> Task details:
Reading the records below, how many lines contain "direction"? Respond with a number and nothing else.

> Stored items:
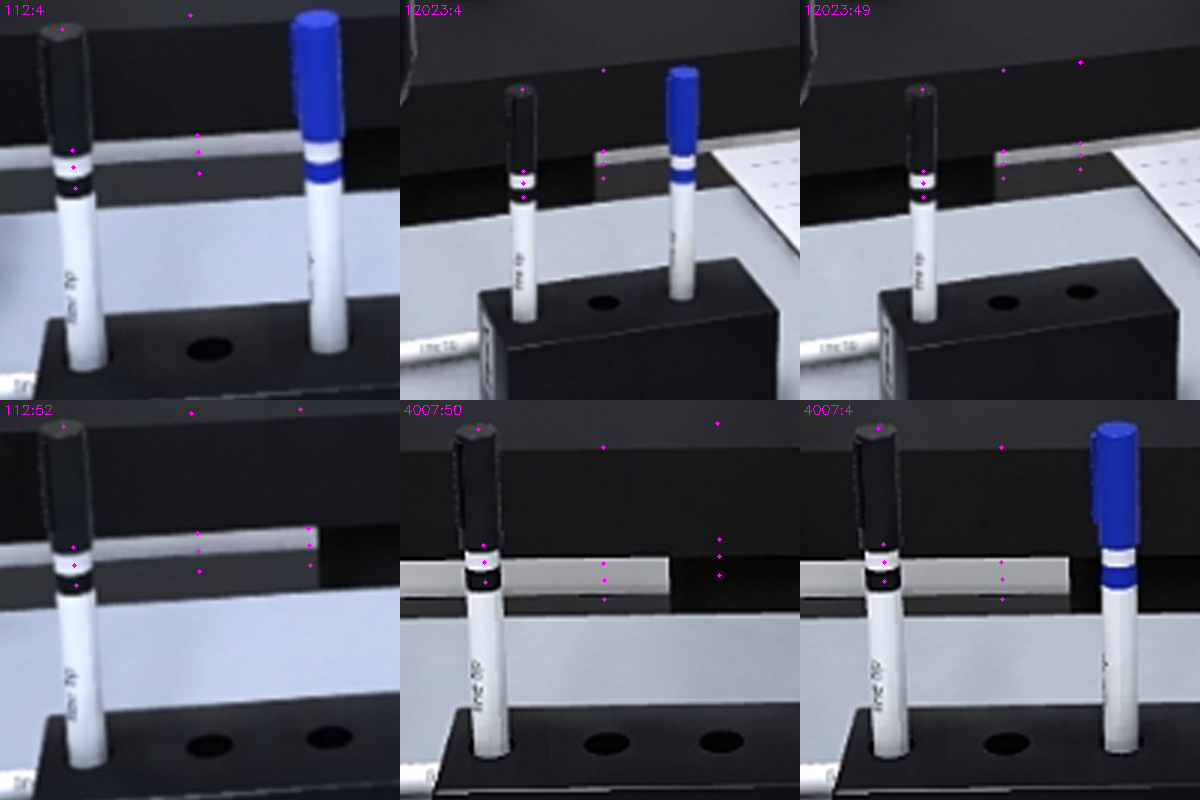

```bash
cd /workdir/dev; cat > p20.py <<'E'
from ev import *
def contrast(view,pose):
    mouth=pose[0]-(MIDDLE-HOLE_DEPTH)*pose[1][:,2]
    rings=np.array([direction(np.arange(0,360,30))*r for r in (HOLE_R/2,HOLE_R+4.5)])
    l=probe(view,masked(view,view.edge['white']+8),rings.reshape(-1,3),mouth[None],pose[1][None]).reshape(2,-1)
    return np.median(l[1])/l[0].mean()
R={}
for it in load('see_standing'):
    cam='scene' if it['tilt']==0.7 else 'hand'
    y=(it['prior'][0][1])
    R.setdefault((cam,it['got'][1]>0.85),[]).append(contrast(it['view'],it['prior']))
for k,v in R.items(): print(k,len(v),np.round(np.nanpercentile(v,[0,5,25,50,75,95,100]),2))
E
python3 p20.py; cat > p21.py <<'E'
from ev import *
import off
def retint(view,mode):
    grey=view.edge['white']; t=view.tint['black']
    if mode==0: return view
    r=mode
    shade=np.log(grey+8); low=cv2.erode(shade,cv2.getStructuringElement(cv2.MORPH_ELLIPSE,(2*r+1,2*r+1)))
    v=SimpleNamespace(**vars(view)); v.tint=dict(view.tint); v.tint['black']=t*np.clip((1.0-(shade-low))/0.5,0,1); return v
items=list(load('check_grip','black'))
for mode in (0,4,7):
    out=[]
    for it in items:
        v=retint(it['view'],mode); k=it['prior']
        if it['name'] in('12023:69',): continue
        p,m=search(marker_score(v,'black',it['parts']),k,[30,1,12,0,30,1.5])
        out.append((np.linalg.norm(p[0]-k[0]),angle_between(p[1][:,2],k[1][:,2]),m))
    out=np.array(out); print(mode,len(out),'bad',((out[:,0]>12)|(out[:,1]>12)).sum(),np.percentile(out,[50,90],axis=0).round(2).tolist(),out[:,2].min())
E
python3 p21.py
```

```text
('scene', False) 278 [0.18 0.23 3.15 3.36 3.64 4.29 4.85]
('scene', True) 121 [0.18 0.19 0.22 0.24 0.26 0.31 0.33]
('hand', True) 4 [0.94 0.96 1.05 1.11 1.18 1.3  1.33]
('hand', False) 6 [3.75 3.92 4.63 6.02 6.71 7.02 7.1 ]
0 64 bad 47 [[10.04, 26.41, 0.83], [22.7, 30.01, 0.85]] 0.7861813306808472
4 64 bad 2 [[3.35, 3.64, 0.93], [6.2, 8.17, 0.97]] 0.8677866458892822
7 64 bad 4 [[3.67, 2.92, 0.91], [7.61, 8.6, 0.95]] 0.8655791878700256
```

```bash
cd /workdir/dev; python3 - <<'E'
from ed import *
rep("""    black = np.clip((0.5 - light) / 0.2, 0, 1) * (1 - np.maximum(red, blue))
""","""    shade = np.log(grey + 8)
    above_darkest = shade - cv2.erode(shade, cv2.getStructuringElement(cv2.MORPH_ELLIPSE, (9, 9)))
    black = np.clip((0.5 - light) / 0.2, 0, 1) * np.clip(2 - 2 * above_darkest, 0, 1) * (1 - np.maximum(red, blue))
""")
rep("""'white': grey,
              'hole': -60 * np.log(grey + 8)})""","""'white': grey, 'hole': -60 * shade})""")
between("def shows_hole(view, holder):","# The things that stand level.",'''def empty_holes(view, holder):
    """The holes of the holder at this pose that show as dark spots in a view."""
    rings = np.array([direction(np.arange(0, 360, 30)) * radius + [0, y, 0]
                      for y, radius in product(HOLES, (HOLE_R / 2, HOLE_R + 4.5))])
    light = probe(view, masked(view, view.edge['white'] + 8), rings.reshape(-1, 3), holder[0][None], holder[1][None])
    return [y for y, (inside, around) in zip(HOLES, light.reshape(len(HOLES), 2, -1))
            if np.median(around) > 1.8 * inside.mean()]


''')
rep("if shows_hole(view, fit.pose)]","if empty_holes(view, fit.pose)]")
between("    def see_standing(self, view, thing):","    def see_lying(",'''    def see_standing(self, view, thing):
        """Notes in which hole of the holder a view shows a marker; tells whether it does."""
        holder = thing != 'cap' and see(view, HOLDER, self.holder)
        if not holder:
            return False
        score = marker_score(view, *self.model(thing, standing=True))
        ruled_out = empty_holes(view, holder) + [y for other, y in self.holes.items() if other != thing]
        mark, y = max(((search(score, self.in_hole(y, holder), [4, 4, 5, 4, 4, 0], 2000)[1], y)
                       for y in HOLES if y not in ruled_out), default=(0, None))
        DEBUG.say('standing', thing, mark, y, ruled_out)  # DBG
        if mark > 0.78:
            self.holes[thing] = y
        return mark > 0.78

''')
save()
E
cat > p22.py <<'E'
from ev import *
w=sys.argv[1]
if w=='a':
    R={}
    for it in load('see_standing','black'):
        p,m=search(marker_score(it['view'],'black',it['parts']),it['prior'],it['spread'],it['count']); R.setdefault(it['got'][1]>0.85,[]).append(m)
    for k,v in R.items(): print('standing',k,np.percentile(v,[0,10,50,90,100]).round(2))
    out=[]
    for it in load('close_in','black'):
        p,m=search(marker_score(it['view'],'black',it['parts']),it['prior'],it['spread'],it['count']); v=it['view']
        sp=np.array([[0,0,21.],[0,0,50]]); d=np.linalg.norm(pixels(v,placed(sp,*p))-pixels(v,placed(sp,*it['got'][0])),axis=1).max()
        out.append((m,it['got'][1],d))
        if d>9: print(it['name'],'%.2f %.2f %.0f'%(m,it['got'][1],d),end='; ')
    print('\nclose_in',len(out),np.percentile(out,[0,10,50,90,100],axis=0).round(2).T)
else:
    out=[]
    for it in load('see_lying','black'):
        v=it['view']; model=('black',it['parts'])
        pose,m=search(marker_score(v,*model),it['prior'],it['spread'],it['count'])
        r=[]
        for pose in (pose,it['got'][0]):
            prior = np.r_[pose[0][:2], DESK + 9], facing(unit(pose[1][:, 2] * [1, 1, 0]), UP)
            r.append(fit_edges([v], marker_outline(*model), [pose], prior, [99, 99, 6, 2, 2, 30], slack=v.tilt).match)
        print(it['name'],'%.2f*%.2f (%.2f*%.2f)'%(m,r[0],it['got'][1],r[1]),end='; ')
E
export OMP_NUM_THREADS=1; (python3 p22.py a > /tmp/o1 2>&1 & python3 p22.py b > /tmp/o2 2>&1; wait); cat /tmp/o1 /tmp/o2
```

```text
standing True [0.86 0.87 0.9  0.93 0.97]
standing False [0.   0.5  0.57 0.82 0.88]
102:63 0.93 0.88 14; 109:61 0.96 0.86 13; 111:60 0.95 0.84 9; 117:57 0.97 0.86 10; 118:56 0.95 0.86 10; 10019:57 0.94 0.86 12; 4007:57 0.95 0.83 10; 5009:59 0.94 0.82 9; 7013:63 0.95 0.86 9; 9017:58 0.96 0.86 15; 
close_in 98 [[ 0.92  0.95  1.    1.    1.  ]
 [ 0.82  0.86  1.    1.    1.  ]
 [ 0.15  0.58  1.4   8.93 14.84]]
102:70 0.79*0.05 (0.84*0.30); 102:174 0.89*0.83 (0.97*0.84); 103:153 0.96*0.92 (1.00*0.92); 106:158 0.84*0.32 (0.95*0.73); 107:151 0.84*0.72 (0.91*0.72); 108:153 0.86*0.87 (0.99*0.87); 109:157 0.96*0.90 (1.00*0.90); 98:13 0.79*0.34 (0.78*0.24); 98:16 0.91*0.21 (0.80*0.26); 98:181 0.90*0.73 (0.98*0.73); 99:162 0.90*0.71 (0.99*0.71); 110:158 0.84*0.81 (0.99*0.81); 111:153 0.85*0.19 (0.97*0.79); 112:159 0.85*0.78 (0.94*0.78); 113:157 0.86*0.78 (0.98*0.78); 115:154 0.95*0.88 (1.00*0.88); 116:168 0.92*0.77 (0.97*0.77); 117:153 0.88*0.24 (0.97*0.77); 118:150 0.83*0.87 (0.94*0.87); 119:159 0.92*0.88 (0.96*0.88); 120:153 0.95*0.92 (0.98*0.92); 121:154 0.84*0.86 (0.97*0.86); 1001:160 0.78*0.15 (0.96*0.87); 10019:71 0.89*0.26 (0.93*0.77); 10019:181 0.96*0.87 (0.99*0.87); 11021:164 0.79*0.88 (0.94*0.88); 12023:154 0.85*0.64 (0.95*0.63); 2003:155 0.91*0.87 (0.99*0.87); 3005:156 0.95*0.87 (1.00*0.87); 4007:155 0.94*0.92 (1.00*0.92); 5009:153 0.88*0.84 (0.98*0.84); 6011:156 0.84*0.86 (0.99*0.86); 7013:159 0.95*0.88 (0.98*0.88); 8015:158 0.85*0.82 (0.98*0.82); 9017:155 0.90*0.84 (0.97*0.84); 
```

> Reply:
2